I responded to this undeclared Sibling Warfare by developing allergies at a rate of knots! Attention-seeking even then, I came out in hives, wheezed like a faulty hoover, screamed hysterically whenever I saw feathers, sneezed my small head off with hayfever and had so many rashes and odd marks on my chubby little bod that I was more mosaic than toddler-who-wouldn’t!

My hair also went curly, almost overnight: Stress-related, I am sure!
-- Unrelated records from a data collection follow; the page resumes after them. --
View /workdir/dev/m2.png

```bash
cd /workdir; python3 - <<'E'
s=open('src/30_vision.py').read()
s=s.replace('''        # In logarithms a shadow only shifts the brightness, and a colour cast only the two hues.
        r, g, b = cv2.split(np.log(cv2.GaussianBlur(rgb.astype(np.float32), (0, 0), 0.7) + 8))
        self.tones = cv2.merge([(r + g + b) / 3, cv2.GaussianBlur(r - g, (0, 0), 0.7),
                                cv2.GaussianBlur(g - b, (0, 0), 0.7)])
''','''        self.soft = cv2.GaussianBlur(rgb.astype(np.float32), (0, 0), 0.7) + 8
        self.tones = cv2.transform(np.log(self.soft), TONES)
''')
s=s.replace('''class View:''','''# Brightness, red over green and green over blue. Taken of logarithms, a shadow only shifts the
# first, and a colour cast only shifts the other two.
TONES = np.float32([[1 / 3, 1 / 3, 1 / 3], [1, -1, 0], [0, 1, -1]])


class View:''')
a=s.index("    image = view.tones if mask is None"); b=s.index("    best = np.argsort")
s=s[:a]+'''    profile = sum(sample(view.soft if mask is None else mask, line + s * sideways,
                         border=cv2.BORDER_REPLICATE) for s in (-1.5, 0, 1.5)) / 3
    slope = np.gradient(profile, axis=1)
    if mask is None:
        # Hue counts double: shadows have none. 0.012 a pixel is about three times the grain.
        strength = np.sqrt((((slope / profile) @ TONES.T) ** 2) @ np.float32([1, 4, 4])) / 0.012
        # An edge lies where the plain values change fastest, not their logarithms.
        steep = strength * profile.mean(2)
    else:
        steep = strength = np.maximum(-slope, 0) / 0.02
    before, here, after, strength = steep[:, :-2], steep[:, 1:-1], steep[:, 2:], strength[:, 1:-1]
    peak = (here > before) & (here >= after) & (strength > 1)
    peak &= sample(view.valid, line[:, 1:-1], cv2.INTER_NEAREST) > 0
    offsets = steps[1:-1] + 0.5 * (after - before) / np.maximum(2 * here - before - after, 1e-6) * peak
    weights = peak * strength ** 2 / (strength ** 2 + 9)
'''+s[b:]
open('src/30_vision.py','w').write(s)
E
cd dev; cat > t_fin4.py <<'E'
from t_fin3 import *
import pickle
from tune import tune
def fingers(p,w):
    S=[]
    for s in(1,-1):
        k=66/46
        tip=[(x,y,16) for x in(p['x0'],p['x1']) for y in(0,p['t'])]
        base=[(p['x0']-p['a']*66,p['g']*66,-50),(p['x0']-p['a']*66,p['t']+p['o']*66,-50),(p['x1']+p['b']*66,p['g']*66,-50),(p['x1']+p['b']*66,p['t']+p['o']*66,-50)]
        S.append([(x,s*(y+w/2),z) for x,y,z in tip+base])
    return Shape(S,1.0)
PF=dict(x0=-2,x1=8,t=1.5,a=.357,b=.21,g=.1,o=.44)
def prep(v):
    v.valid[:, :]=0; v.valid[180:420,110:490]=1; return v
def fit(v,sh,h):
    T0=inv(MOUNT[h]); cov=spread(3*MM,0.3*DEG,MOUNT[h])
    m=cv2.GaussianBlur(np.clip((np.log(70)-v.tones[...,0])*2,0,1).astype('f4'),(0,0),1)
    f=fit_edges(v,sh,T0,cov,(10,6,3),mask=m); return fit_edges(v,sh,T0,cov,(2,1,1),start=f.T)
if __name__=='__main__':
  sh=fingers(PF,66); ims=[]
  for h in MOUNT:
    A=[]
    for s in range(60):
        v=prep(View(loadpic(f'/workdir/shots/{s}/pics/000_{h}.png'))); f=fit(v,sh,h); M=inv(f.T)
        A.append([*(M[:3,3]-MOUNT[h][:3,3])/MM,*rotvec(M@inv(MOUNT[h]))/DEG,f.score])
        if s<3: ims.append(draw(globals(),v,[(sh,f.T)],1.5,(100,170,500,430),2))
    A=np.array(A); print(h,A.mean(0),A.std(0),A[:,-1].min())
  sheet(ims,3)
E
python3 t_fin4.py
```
Unfortunately, the acquisition of ailments back-fired somewhat: I became about as prepossessing as a warthog and, am privately certain, caused formerly loving relatives to draw straws NOT to hold me! To add to this, I had, from day one, a decidedly bucolic cast to my visage, being agricultural-worker brick red of face and built like a small Sumo Wrestler. Even when ill I looked as if in the rudest of health!

I was also one of these weedy babies who are afraid of everything and will jump at the merest sound: Male laughter, dogs barking, planes overhead, the aforementioned feathers, people generally – all were fertile soil for Bambi nightmares, screaming fits and psychosomatic allergic reactions!

Looking back, I am just surprised my long-suffering parents didn’t simply expose me on a cliff. Perhaps there wasn’t one close enough!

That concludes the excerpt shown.